By Yasin Ebrahim
Investing.com -- The S&P 500 closed higher Wednesday, led by tech as investors assessed the Fed’s plan to raise rates seven times this year after the central bank delivered its first hike in more than three years.
The Federal Open Market Committee raised its benchmark rate to a range of 0.25% to 0.5% from a 0%-to-0.25% range previously.
The Fed is now forecasting its benchmark rate to rise to 1.9% in 2022, well above the 0.9% forecast in December, pointing to about seven 0.25% rate hikes in total for this year.

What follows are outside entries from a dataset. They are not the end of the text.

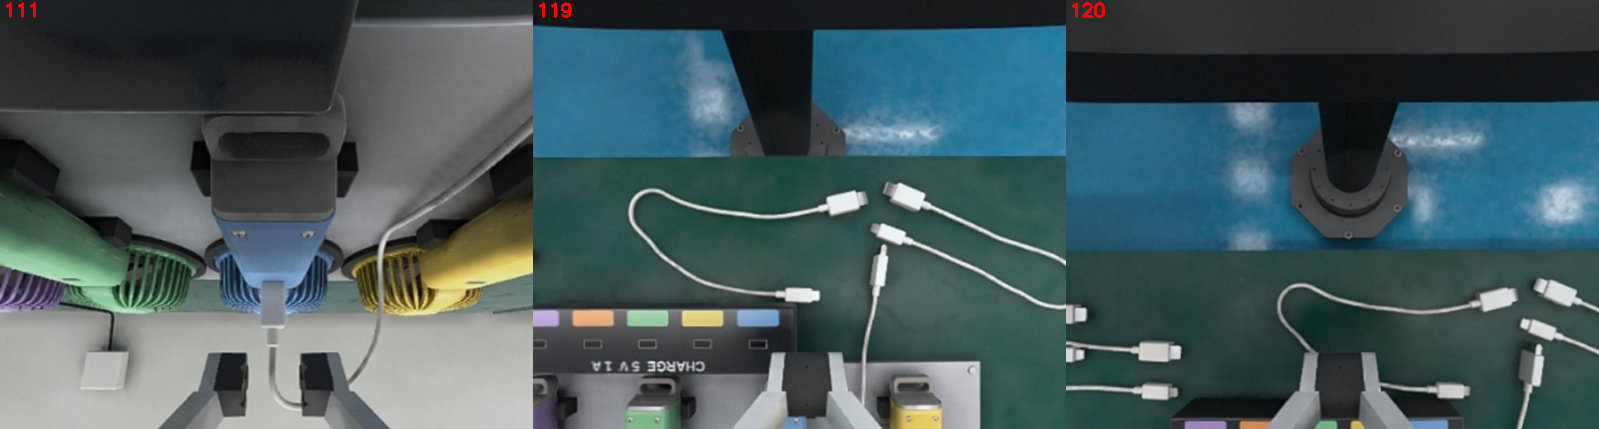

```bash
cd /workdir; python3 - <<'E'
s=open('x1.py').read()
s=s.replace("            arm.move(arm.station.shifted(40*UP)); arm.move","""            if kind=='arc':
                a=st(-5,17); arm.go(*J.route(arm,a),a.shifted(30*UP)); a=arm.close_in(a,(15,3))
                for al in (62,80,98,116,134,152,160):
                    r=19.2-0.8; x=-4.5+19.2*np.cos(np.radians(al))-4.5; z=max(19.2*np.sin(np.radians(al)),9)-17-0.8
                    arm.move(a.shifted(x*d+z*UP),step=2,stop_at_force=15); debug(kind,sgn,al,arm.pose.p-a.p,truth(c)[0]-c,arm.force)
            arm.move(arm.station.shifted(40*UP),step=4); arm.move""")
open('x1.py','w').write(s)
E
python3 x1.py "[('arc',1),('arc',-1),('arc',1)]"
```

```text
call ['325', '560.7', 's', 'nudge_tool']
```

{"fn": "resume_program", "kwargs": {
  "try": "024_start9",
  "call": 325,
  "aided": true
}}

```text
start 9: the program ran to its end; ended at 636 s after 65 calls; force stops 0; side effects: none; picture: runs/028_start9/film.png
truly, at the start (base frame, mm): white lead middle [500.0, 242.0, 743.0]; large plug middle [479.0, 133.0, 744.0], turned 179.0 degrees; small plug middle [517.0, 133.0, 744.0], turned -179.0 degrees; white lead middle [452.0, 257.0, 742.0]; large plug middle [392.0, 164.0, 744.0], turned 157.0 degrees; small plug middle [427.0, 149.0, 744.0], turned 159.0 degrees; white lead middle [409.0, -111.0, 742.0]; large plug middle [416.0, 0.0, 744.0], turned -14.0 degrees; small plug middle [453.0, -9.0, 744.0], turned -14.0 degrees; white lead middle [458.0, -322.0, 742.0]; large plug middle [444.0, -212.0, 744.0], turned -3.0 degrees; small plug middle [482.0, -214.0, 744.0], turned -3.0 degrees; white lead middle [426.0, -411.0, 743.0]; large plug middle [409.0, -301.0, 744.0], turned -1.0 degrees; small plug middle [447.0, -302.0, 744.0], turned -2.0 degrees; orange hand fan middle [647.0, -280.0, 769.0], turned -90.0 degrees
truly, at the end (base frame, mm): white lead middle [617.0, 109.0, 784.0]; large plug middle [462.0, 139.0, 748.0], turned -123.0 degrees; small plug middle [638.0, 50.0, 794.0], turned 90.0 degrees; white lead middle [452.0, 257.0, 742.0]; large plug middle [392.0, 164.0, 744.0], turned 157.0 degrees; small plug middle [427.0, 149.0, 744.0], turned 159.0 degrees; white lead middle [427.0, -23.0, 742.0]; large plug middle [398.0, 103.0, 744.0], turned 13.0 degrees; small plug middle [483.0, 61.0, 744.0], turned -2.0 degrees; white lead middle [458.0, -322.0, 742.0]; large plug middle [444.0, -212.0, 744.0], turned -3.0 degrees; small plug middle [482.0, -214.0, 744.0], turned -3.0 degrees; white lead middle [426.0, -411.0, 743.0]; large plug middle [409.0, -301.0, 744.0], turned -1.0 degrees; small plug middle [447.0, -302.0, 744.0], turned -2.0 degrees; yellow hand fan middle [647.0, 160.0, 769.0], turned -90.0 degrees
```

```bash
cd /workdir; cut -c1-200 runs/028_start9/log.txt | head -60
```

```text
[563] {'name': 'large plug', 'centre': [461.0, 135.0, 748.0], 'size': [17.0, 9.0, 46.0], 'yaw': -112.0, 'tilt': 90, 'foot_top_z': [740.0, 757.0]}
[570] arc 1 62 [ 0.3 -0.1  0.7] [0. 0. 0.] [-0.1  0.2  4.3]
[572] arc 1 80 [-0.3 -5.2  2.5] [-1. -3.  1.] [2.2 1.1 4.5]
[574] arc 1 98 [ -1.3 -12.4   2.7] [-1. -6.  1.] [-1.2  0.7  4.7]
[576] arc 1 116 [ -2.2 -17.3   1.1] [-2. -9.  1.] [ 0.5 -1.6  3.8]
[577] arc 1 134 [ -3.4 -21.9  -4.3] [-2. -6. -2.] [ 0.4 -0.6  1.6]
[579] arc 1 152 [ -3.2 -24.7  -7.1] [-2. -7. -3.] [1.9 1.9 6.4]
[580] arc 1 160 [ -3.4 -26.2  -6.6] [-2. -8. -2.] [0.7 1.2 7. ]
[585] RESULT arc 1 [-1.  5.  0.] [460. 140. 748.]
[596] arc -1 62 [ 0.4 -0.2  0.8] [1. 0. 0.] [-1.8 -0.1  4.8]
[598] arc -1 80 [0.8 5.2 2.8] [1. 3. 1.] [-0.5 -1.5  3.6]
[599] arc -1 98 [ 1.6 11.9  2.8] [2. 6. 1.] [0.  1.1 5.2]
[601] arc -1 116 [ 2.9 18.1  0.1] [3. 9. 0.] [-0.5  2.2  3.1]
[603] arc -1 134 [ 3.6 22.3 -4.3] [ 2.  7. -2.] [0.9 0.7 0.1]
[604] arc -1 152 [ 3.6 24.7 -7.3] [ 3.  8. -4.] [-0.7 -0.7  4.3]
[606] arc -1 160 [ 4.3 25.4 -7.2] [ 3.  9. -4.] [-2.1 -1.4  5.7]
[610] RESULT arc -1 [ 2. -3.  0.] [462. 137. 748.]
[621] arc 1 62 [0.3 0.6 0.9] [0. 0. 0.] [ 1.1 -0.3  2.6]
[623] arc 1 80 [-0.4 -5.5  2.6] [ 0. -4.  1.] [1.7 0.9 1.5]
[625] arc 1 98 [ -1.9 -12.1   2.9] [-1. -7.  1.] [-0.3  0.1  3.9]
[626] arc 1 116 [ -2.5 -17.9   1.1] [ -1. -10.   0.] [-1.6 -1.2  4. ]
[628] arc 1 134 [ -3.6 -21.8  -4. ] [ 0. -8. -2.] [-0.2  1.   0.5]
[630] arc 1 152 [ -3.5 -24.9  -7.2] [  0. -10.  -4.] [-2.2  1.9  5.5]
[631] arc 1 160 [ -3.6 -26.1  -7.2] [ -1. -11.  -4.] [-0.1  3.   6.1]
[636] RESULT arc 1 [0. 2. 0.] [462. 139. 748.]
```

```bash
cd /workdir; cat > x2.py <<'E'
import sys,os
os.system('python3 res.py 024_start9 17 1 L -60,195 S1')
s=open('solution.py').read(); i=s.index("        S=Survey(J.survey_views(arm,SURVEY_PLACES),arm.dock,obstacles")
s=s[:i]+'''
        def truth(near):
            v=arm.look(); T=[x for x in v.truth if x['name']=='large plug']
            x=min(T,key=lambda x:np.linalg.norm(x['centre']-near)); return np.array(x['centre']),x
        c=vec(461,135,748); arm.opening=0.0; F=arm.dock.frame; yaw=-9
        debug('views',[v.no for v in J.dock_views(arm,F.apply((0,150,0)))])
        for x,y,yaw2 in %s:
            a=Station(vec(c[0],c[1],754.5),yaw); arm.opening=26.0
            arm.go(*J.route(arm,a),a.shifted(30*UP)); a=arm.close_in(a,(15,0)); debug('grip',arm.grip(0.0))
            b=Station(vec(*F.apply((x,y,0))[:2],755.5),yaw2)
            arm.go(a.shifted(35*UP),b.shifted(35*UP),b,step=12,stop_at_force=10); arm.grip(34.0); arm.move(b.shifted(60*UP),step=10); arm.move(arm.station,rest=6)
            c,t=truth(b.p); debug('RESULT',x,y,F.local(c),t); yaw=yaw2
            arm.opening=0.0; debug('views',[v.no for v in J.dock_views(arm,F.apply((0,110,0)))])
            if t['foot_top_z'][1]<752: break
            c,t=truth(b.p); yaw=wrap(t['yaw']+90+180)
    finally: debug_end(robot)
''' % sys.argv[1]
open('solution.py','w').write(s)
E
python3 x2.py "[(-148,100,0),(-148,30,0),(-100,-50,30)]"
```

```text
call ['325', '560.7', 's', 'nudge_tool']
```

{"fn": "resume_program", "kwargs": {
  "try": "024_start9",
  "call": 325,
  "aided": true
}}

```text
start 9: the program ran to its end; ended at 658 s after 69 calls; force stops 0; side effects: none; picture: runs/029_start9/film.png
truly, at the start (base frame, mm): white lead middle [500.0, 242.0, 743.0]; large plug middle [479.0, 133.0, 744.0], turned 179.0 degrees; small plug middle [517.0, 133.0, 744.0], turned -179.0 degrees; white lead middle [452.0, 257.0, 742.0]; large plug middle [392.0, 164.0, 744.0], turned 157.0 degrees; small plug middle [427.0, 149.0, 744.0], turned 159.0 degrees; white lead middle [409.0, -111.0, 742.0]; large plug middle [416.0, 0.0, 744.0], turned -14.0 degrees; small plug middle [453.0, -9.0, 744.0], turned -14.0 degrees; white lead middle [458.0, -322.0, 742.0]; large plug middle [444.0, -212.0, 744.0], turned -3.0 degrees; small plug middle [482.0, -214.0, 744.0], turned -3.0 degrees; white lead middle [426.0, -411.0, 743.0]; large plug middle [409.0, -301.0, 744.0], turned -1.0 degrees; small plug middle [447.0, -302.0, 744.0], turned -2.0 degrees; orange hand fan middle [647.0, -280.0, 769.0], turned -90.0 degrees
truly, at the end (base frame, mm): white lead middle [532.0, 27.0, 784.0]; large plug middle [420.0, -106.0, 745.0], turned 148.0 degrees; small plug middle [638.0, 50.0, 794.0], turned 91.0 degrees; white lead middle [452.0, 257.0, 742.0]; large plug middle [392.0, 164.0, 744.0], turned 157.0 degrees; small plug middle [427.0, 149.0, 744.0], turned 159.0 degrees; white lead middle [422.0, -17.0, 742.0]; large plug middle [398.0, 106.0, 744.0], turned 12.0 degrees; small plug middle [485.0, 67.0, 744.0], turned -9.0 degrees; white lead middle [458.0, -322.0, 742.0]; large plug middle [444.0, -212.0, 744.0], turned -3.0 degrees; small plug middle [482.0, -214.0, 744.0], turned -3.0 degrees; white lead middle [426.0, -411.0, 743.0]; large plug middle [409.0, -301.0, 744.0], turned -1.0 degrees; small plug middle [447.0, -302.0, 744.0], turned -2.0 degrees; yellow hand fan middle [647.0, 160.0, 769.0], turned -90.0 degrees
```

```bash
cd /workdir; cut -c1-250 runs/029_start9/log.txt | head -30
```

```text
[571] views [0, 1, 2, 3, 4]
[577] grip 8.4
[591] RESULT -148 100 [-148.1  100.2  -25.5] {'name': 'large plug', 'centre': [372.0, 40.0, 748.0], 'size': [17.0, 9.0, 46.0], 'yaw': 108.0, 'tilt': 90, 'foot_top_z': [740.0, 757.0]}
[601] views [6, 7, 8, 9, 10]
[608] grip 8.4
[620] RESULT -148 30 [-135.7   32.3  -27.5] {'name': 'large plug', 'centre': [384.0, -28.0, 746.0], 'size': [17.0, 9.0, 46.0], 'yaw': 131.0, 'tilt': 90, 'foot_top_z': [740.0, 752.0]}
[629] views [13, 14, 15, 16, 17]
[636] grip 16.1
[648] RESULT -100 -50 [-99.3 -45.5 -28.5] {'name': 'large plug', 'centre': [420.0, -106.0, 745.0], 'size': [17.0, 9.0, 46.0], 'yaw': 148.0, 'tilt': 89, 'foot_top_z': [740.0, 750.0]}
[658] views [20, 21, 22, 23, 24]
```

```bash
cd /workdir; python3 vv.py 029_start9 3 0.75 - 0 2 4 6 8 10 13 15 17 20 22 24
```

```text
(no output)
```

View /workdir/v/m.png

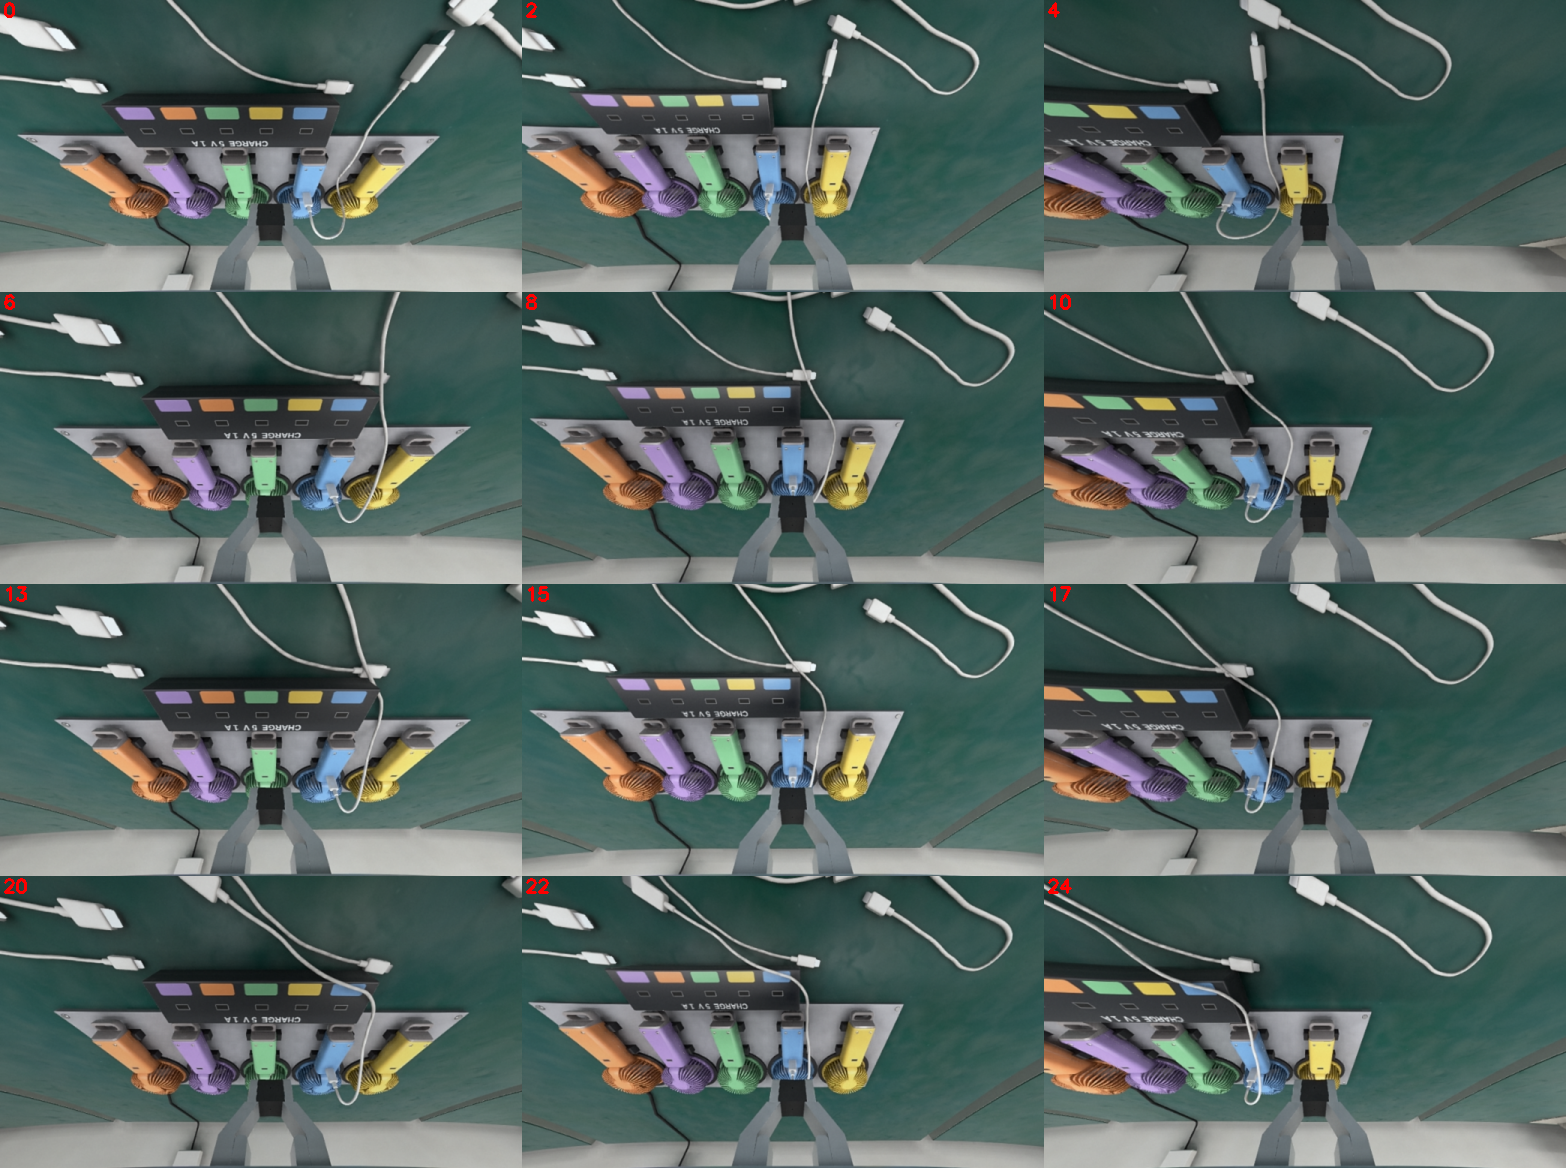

“We had expected the dots to reflect 5 hikes in 2022 and 5 more in 2023, but instead they reflect a much steeper and higher trajectory for the funds rate than expected, with the median above neutral for 2023 and 2024,” Jefferies said in a note.
U.S. Treasury yields jumped sharply following the Fed decision. The 2-year U.S. treasury yield, which is sensitive to rate hikes, rose above 1.9%, pricing in the Fed’s seven rate hikes for this year.
The broader market was initially spooked by the steeper than expected path of rate hikes, but found its footing and regained the momentum seen ahead of the Fed decision following positive news concerning the Ukraine-Russia war. The Financial Times reported that Ukraine and Russia have drawn up a neutrality plan to end the war.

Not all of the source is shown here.